PCOS is diagnosed based on clinical symptoms, laboratory tests, and imaging studies. The most widely accepted criteria for diagnosis are the Rotterdam Criteria, which require at least two of the following three features:

1. Oligo- or anovulation (irregular or absent ovulation) 2. Clinical or biochemical hyperandrogenism (elevated androgens, hirsutism, acne) 3. Polycystic ovaries on ultrasound (presence of 12 or more follicles in at least one ovary)

Laboratory Tests[edit]

  • Imaging:
  • Transvaginal ultrasound to detect multiple ovarian follicles arranged in a "string of pearls" pattern.

Treatment[edit]

There is no cure for PCOS, but symptoms can be managed through a combination of lifestyle modifications, medications, and supportive therapies.
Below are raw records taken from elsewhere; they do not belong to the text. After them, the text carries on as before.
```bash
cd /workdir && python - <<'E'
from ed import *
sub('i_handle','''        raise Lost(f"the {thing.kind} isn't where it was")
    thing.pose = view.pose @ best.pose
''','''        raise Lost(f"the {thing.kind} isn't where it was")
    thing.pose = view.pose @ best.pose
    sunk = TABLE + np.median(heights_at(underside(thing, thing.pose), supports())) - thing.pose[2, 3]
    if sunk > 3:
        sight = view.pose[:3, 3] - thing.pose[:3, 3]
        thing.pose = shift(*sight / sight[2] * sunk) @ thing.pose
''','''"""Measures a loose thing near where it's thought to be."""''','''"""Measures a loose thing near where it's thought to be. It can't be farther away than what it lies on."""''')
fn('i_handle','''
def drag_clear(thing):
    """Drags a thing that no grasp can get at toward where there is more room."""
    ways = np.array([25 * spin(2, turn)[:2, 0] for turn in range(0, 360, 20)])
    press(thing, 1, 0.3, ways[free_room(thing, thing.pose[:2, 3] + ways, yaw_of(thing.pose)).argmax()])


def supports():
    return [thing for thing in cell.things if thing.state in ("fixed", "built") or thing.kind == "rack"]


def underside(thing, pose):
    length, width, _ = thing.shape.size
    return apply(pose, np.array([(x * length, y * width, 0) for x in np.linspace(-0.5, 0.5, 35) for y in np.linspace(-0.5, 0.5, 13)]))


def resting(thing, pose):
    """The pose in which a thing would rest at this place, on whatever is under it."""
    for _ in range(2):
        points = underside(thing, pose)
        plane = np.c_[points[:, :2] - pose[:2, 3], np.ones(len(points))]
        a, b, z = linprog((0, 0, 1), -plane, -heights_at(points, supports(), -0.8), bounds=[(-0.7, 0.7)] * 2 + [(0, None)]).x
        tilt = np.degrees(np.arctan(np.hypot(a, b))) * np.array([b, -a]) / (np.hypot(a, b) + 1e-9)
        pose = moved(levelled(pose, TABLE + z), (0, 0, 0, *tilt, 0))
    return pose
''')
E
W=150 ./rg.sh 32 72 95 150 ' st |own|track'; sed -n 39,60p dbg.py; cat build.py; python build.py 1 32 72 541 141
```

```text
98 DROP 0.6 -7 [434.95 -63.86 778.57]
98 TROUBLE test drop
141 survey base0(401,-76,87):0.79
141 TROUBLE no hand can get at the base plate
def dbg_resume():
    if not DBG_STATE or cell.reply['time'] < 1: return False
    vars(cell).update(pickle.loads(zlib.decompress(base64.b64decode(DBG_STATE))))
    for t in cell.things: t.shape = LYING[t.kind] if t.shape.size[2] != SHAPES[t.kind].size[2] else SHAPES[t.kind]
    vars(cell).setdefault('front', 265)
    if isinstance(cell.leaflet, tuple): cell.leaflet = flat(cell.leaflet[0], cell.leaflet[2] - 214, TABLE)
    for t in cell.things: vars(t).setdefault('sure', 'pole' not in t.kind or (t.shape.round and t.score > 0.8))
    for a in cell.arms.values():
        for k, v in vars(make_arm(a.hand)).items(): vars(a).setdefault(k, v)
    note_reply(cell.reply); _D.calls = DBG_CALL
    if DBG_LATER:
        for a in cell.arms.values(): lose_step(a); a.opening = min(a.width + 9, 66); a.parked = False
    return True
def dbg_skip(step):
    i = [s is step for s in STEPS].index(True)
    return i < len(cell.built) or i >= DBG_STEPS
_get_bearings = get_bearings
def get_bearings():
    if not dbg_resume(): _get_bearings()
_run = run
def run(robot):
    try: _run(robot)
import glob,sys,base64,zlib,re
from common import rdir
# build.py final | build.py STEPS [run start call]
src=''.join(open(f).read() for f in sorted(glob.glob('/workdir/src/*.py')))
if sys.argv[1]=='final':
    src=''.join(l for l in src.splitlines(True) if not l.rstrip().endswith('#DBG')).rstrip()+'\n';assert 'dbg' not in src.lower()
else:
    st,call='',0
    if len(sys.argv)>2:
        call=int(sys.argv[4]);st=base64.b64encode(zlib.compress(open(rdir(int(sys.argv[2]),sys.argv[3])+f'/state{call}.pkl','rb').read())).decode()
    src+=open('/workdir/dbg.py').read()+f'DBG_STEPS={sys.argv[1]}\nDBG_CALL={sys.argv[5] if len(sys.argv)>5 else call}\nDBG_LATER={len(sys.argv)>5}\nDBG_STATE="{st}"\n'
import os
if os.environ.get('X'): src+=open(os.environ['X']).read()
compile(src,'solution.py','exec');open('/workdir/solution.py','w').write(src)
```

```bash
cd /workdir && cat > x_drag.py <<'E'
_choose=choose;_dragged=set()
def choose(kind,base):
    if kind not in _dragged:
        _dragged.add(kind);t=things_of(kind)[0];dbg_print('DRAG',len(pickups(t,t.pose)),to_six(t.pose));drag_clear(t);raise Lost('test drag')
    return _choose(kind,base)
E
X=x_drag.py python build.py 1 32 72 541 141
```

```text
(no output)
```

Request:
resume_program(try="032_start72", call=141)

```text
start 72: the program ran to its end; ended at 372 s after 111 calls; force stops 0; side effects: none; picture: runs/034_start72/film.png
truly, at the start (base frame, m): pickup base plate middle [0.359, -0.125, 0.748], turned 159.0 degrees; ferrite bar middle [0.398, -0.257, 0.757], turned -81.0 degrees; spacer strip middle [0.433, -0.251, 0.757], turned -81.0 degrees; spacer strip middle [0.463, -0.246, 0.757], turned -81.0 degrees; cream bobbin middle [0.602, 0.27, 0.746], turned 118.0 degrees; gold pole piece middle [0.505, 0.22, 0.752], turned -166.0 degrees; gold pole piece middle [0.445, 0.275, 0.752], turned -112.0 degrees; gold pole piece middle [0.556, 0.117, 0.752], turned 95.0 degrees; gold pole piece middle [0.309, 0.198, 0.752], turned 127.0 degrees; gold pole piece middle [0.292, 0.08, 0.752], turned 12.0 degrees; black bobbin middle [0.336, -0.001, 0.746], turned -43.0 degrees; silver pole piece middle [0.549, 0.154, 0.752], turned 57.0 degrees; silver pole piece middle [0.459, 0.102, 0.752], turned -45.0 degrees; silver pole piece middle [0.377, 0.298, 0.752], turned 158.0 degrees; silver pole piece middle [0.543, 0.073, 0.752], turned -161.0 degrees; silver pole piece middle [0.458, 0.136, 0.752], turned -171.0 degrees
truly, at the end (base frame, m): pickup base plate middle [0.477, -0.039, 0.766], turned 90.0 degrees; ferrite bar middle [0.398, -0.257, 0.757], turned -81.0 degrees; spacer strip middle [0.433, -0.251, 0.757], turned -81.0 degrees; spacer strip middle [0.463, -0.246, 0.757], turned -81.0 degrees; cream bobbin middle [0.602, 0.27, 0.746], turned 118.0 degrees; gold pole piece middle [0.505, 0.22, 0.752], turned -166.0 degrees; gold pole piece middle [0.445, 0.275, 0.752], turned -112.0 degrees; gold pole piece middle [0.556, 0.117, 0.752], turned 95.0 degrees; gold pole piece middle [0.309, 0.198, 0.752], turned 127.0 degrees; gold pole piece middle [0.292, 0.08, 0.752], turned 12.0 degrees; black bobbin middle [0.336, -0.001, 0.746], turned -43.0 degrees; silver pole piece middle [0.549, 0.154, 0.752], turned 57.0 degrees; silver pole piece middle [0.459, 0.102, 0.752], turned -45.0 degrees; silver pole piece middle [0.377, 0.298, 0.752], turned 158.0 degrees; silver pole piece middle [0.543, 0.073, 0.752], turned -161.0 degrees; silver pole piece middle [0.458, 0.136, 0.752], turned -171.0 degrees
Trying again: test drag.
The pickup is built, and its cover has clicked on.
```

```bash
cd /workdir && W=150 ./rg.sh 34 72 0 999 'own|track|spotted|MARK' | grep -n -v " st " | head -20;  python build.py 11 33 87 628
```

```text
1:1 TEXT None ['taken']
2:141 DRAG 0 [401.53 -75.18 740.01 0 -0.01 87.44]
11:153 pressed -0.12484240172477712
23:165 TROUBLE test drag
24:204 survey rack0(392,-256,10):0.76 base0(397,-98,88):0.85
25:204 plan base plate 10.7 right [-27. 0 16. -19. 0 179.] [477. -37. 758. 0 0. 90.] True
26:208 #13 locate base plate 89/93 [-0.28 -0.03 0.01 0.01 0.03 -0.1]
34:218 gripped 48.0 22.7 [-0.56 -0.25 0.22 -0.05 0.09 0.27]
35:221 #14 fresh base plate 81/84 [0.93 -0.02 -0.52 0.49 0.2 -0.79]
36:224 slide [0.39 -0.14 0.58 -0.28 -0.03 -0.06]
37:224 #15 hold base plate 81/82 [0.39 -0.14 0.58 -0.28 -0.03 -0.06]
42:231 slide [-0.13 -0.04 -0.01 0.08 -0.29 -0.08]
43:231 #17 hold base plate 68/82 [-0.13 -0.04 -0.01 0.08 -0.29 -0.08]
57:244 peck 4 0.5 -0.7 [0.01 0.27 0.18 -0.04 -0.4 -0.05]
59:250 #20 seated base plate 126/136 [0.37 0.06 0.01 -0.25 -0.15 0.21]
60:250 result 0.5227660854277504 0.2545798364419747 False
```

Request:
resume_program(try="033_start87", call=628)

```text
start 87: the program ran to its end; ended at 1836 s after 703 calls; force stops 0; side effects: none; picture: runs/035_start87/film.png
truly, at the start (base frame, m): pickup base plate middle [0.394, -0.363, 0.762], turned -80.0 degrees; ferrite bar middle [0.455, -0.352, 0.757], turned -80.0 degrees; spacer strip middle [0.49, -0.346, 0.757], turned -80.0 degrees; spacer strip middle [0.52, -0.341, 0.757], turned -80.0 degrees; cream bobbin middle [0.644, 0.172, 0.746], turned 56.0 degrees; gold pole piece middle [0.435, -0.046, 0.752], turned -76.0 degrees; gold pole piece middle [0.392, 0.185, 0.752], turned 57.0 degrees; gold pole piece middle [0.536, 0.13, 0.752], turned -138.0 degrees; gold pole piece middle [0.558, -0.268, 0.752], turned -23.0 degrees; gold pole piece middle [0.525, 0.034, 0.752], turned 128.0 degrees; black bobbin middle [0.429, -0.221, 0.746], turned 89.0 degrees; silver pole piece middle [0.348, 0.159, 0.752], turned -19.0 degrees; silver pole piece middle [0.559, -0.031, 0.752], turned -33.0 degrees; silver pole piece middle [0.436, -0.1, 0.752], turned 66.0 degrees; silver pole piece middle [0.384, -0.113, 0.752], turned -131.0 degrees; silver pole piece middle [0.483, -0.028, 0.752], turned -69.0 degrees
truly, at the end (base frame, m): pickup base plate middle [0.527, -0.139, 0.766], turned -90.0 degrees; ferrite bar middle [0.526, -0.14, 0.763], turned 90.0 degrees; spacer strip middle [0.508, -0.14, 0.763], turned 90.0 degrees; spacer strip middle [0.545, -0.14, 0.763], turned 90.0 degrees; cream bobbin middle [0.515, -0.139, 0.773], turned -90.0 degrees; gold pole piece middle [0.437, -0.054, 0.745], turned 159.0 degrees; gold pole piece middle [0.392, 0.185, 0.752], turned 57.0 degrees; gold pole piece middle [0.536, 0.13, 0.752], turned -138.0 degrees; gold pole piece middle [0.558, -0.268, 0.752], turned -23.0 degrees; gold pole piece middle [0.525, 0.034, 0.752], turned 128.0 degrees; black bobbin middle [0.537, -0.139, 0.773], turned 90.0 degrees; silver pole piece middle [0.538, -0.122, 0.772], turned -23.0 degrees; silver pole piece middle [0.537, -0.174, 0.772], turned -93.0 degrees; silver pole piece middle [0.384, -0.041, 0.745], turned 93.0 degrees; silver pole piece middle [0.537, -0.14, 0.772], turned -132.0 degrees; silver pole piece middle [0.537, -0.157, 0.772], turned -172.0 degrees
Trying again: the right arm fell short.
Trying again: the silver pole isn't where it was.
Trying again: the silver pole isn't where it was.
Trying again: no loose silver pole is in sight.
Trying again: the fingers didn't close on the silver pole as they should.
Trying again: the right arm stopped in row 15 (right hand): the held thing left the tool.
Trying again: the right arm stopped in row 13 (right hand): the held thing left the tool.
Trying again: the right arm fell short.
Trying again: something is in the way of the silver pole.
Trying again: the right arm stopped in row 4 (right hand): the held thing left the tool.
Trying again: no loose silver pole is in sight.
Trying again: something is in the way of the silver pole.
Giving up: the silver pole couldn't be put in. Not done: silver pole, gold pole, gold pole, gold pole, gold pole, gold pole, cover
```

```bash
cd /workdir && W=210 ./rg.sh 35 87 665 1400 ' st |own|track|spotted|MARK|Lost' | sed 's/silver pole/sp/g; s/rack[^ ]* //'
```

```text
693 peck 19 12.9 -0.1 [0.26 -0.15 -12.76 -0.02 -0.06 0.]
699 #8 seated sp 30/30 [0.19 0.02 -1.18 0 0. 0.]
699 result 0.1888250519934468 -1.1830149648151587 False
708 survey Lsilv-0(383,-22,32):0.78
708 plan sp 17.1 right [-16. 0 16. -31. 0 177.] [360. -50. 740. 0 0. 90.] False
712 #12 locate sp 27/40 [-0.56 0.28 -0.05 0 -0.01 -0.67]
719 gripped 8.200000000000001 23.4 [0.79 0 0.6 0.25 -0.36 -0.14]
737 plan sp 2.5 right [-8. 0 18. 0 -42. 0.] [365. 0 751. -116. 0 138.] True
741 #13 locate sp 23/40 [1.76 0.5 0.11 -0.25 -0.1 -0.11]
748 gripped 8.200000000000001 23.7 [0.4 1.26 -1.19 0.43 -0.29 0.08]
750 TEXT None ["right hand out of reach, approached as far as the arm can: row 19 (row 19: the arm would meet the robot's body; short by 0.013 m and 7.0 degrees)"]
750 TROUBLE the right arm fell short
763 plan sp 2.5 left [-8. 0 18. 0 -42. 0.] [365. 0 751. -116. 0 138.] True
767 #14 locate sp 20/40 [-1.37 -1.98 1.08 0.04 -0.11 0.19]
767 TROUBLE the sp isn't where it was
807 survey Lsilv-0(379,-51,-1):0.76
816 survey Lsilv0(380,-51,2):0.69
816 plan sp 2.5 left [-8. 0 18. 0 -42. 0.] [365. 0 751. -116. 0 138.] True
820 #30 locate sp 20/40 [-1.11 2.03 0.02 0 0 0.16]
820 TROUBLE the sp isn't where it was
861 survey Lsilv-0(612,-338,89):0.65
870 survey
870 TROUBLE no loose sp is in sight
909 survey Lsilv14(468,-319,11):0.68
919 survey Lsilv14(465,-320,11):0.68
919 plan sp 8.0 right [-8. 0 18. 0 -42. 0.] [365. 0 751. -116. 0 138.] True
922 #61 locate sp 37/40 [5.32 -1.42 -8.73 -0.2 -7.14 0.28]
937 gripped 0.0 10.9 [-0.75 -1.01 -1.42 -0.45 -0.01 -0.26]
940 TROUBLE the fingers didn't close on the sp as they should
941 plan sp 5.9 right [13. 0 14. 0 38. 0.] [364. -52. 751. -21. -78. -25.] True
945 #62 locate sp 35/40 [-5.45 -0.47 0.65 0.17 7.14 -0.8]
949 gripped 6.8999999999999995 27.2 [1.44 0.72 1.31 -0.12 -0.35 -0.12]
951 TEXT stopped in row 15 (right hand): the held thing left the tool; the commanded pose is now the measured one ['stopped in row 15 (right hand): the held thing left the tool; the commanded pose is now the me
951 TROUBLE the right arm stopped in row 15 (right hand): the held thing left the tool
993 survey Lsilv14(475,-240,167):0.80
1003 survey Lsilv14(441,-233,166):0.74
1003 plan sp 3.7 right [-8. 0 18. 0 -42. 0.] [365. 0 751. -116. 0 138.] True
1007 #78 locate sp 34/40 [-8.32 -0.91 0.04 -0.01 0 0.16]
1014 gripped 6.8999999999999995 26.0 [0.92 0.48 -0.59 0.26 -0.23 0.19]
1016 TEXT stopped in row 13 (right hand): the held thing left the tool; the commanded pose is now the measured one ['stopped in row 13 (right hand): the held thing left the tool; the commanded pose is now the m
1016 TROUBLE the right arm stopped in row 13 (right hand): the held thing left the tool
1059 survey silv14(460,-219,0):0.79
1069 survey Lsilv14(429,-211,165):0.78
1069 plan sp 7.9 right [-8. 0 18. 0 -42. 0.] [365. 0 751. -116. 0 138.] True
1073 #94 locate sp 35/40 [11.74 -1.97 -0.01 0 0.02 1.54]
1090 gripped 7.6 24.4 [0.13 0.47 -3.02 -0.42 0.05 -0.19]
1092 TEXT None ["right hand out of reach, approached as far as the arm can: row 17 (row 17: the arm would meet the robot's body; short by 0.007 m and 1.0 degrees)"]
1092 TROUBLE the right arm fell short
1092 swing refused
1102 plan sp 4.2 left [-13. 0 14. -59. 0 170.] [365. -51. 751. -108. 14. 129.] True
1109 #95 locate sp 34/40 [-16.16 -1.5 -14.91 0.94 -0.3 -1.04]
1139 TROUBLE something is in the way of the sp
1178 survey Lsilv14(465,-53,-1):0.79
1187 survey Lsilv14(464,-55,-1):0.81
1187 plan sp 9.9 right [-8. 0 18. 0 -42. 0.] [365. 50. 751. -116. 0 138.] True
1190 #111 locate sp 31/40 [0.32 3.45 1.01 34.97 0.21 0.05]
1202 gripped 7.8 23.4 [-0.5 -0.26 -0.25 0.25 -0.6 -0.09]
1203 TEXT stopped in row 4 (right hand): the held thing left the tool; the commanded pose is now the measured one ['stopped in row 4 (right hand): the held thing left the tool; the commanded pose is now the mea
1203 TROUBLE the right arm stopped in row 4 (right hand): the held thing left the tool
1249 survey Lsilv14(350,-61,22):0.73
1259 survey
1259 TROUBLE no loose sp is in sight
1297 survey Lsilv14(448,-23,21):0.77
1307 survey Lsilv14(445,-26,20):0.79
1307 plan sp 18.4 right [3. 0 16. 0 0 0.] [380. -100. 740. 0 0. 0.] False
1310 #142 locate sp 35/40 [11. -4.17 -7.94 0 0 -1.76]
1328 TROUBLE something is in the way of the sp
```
Lifestyle Modifications[edit]

  • Dietary Changes:
  • A low-glycemic index (GI) diet helps improve insulin resistance.
  • Increased intake of fiber-rich foods, lean proteins, and healthy fats.
  • Exercise:
  • Regular aerobic exercise and resistance training improve metabolic health.
  • Weight loss of just 5-10% can significantly improve symptoms and fertility.

Medications[edit]

  • Hormonal Therapy:
  • Combined oral contraceptives regulate menstrual cycles and reduce androgen levels.
  • Anti-androgens (e.g., spironolactone, finasteride) help with hirsutism and acne.
  • Metformin:
  • A biguanide drug used to treat insulin resistance and reduce androgen levels.
  • Helps restore ovulation in some individuals.
  • Fertility Treatments:
  • Ovulation induction agents such as clomiphene citrate or letrozole.
  • In vitro fertilization (IVF) may be necessary in some cases.

Complications[edit]

PCOS is associated with several long-term health risks, including:

  • Reproductive Complications:
  • Infertility due to chronic anovulation
  • Increased risk of pregnancy complications such as gestational diabetes and preeclampsia.
  • Cancer Risk:
  • Prolonged exposure to unopposed estrogen increases the risk of endometrial hyperplasia and endometrial cancer.

Prognosis[edit]

PCOS is a lifelong condition, but its symptoms and complications can be effectively managed with proper treatment and lifestyle modifications. Early diagnosis and intervention improve outcomes and reduce the risk of complications.